In 2014, I got my first iPhone so that I could travel alone to San Francisco and St. Helena, California, in order to take part in the Hoffman Process. I wanted info I might need at my fingertips, such as directions and places to go, as well as to be able to take photos, send them to others, and share my journey on social media. The Hoffman Process was the most life-changing, life-affirming thing I've ever done for myself--EVER. It was incredible, and I have been a much better person for it, both on my life path and in my relationships.

However, isn't it funny that at the same time I did that very profound thing, I also started an addiction to smartphone life? I've never quite thought about it in these terms before, and yet the timing is there and the fact is true. Like much of us in the 2020s, I am addicted to my smartphone. I check it constantly, even when I've dumbed it down and don't have any social media, notifications, or even a web browser on it (you can turn off Safari, it turns out). I will still pick up the damn phone just to check the weather, see where my family members are at the moment (location services), check my bank balance or YNAB budget app to see if there are any updates, text a friend or read a text from a friend--many, many times a day. It gets extremely old, and I'm sick and tired of looking at that thing. 

For two years, I even wore an AppleWatch. I loved it at first, keeping track of my workouts and walks and the weather (there too) and getting text notifications right on my wrist--ostensibly so I didn't have to pick up my phone, ha ha.

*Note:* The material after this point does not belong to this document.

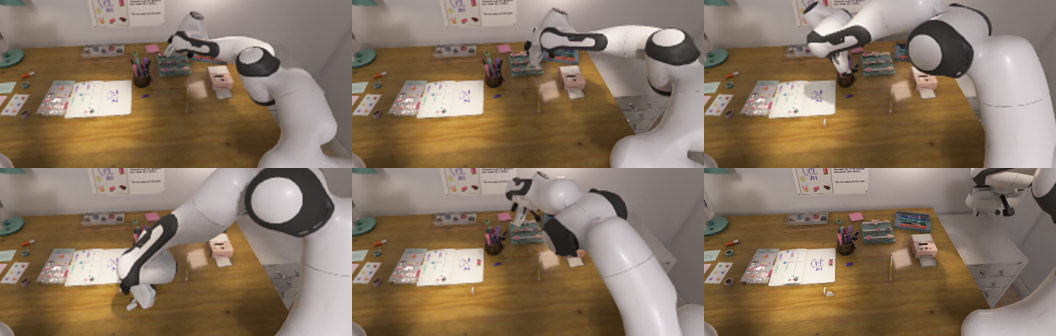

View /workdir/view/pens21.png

Then some time last fall, 2025, I got so tired of looking at my watch and feeling bossed around by it that I got an old-fashioned Timex off Amazon and stopped wearing it. Months later, I still cringe when I use an electric hand dryer in public restrooms because I'm waiting for my watch to buzz that the noise decibels are dangerous. UGH! I don't want all this information any more. 

I just want to live my life.

I think there's a good reason the word ANALOG seems to be everywhere in 2026. I predict the analog idea and lifestyle practices will get more and more popular for a while. It's a backlash to AI, to the costs (literal and figurative) of streaming our lives away, and to the disgust at being tracked and advertised to and literally giving all of our attention to the man behind the screen who wants to take everything from us. Or so it seems.

But the truth is, no person or thing can take everything away from us unless we let it. We are alive. We love. We chat to our neighbors (hopefully). We eat. We drink. We use the bathroom and take showers and feel the water running down our bodies. We are physical beings as well as spiritual, emotional, and mental beings. This reminds me of Maya Angelou's book, I Know Why the Caged Bird Sings. Because we are actually still free even if we've let ourselves be imprisoned by technology for too long.

And all this is not to say we shouldn't have any technology in our lives. But can we keep it in check? Can we use it rather than be used by it?

This has become a long rant, but I'm glad I've written it. There will be more to come!